Multiple sclerosis (MS) is one of the most common central nervous system autoimmune diseases. The diagnosis is based on the 2017 McDonald criteria, which allows for early diagnosis; however, this should be made only if there is no better explanation for the existing symptoms [1]. The term “no better explanation” is vague since there is no clear diagnostic test for excluding alternative diagnoses. However, abnormal lab results should serve as “a red flag.” To this effect, necessary laboratory tests include cell blood count, liver and kidney function test, thyroid function, ANA, vitamin B12, folate, erythrocyte sedimentation rate (ESR), and C-reactive protein (CRP). However, these may vary across centers depending on availability and cost [2].
There are plenty of potential alternatives that can act as a mimic for MS. There is no clear guideline for excluding alternative diagnoses, which is usually left to the judgment of the treating physician. Evidence for systemic autoimmune disease with respect to MS is usually searched to exclude possible alternative diagnoses, including systemic lupus erythematosus (SLE) and Sjogren’s syndrome. Further, examination for antinuclear autoimmune antibody (ANA), an autoantibody group against nuclear and cellular antigens, is a common practice. These antibodies are often indicative of immune dysregulation [3]. However, not all ANA-positive results are clinically meaningful or a cause of concern. These antibodies react with > 150 nuclear antigens and are not all associated with known autoimmune diseases [4]. ANA is a commonly ordered test with respect to suspected autoimmune diseases, including SLE and other rheumatological diseases. The ANA test is sensitive but nonspecific for SLE diagnosis since ANA can be found in different types of autoimmune diseases, including scleroderma and Sjogren’s syndrome, as well as occasionally in healthy individuals [5].
Clinicians frequently order tests for serum autoantibodies, especially ANA, because some rheumatological diseases can present with neurological symptoms resembeling MS. However, ANA testing is generally considered to have a low-positive predictive value [6]. The significance of ANA testing in patients with MS remains unclear. There have been limited studies on the association between MS and ANA with most being performed before the introduction of the 2000 McDonald criteria for MS diagnosis. A previous study was conducted before 2000 to examine whether patients with MS who were ANA positive should be excluded from clinical trials and reported no difference between patients with MS with low ANA titer and those that were ANA negative [7]. A recent study tried to look at the prevalence of positive autoantibodies in patient with MS in Vienna and reported 18% of the patients with MS had positive autoantibody without having another autoimmune disease [8]. However, these findings could not be generalized in different cohorts with different ethnic characteristics and prevalence of MS and other autoimmune diseases.
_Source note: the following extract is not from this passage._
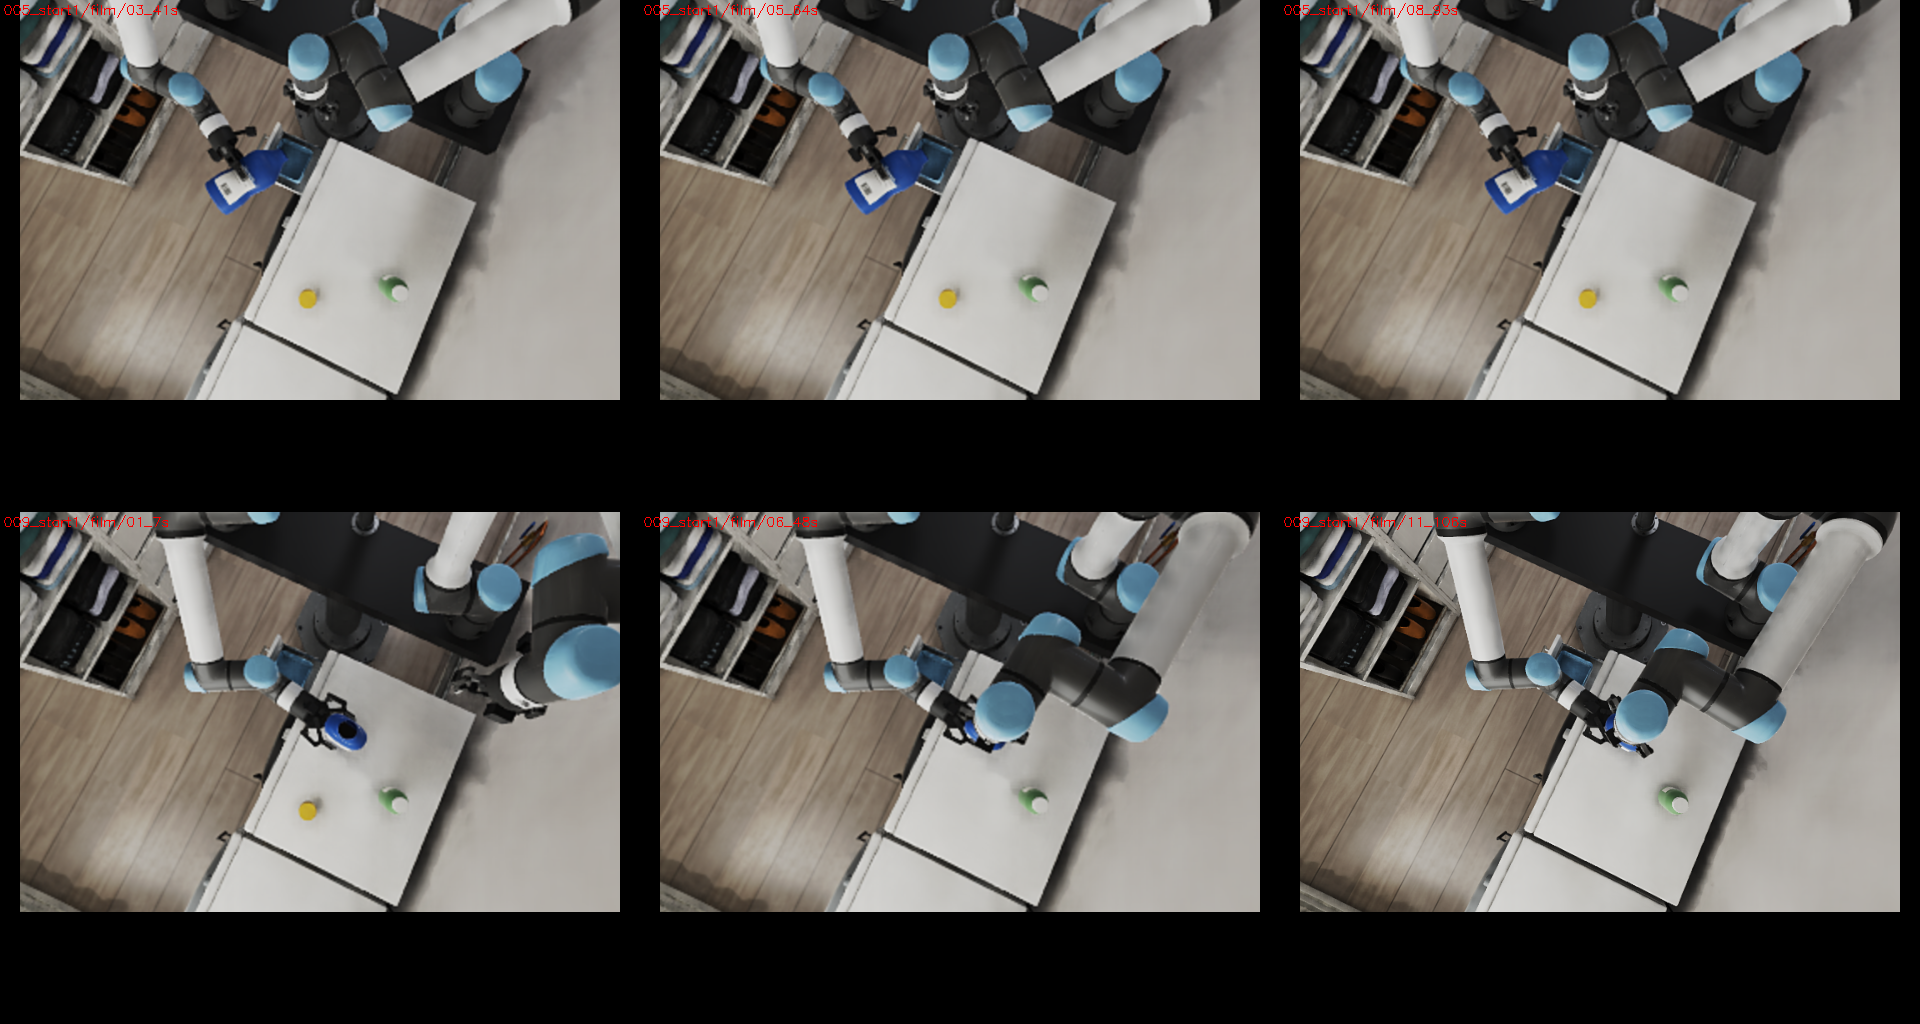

The specific ANA value in MS diagnosis remains unclear; however, an increased level should be indicative of an alternative diagnosis. Previous studies have reported an incidence of positive ANA in patients with MS ranging from 2 to 44% [9]. The correlation between ANA titer and the disability extent remains unclear. This study aimed to compare the prevalence of positive ANA antibody and its titer between patients with MS and patients with general neurological diseases in Saudi Arabia. Further, we aimed to examine the association between the ANA level and disease disability by measuring the Expanded Disability Status Score (EDSS).